Calcium is probably the single most overlooked element in isopod care. People get the substrate right, they sort out humidity, they remember to add leaf litter, and then they forget that these animals are crustaceans with a calcium carbonate exoskeleton that needs rebuilding after every moult. Without enough available calcium, moults fail. Failed moults kill isopods. It's as straightforward as that.
Why isopods need so much calcium
Unlike insects (which have chitin-based exoskeletons that are comparatively light on minerals), isopods have heavily calcified exoskeletons.

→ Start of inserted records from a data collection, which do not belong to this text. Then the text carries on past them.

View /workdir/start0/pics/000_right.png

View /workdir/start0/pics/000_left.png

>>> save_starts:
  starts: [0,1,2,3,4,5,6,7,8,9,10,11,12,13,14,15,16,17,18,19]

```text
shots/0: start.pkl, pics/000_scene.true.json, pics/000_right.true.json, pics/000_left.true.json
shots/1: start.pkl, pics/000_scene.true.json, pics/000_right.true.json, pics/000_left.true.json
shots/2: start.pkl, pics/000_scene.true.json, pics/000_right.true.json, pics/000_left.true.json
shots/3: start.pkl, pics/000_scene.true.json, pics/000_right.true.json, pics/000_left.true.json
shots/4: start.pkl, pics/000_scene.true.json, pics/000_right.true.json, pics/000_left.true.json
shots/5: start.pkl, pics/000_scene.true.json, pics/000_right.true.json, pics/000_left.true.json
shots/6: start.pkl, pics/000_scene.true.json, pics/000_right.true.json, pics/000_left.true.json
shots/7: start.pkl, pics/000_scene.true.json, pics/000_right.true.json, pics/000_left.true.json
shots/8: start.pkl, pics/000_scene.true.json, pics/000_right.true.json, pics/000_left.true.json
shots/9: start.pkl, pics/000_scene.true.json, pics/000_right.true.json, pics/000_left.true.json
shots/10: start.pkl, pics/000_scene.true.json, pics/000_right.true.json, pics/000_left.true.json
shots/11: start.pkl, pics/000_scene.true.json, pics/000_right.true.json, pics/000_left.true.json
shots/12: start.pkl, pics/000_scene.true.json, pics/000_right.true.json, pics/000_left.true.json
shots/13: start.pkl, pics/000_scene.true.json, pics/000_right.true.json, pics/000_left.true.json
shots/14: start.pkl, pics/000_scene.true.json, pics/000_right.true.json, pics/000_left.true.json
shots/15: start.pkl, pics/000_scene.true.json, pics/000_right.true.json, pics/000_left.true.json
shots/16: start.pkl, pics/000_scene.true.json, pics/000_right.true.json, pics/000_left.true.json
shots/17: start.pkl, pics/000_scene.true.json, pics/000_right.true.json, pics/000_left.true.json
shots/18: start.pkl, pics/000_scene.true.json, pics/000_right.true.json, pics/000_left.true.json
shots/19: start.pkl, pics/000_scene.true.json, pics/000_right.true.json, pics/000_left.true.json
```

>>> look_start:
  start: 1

They're crustaceans, more closely related to crabs and shrimp than to anything with six legs, and they moult their exoskeleton in two stages. The back half comes off first, then the front half a day or two later. During this process they need to rapidly harden the new exoskeleton, and that takes calcium.
Isopods are actually quite clever about calcium management. They store calcium in specialised structures called sternal deposits (sometimes called sternal plates or calcium bodies) in the days before a moult, building up reserves they can draw on once the old exoskeleton comes away. But these reserves can only be built if there's calcium available in the diet. If the cupboard's bare, the reserves don't get stocked, and the moult goes wrong.
Females have an even higher demand. Brooding females carry developing mancae in their marsupium, and those offspring need calcium for their own tiny exoskeletons. A calcium-starved breeding colony will produce fewer young, and those that do emerge tend to be smaller and more fragile.
Cuttlebone
Cuttlebone (the internal shell of cuttlefish, Sepia spp.) is the most popular calcium source in the hobby, and for good reason. It's almost pure calcium carbonate, it's cheap, it's easy to find (any pet shop with a bird section stocks it), and isopods can rasp at it directly. Just snap a piece off and drop it in the enclosure. They'll slowly consume it over weeks.
One tip: break it into smaller pieces rather than leaving a whole cuttlebone in a small tub. More surface area means more access, especially for mancae who can't get much purchase on a large, smooth piece. The soft, crumbly side of the cuttlebone is easier for small isopods to eat than the hard outer surface.
Crushed eggshell
Eggshell is also mostly calcium carbonate and works well as a supplement. Rinse the shells, let them dry completely, then crush them into small pieces. Some people bake them briefly at a low temperature (around 100C for 10 minutes) to sterilise, which is a reasonable precaution.
Eggshell breaks down more slowly than cuttlebone in the enclosure, which can be a benefit because it lasts longer. The downside is that very small pieces can get lost in the substrate, so it's harder to tell when you need to add more. I tend to use eggshell as a background supplement mixed into the substrate and cuttlebone as the primary visible source.
Limestone and calcium-rich rocks
Natural limestone can be placed in the enclosure as a long-term calcium source. Isopods will graze on it gradually. The advantage is that it's essentially permanent. A piece of limestone in an isopod tub will outlast the colony by decades. The disadvantage is that it releases calcium slowly, so it works better as a supplement to something more readily available like cuttlebone rather than as the sole source.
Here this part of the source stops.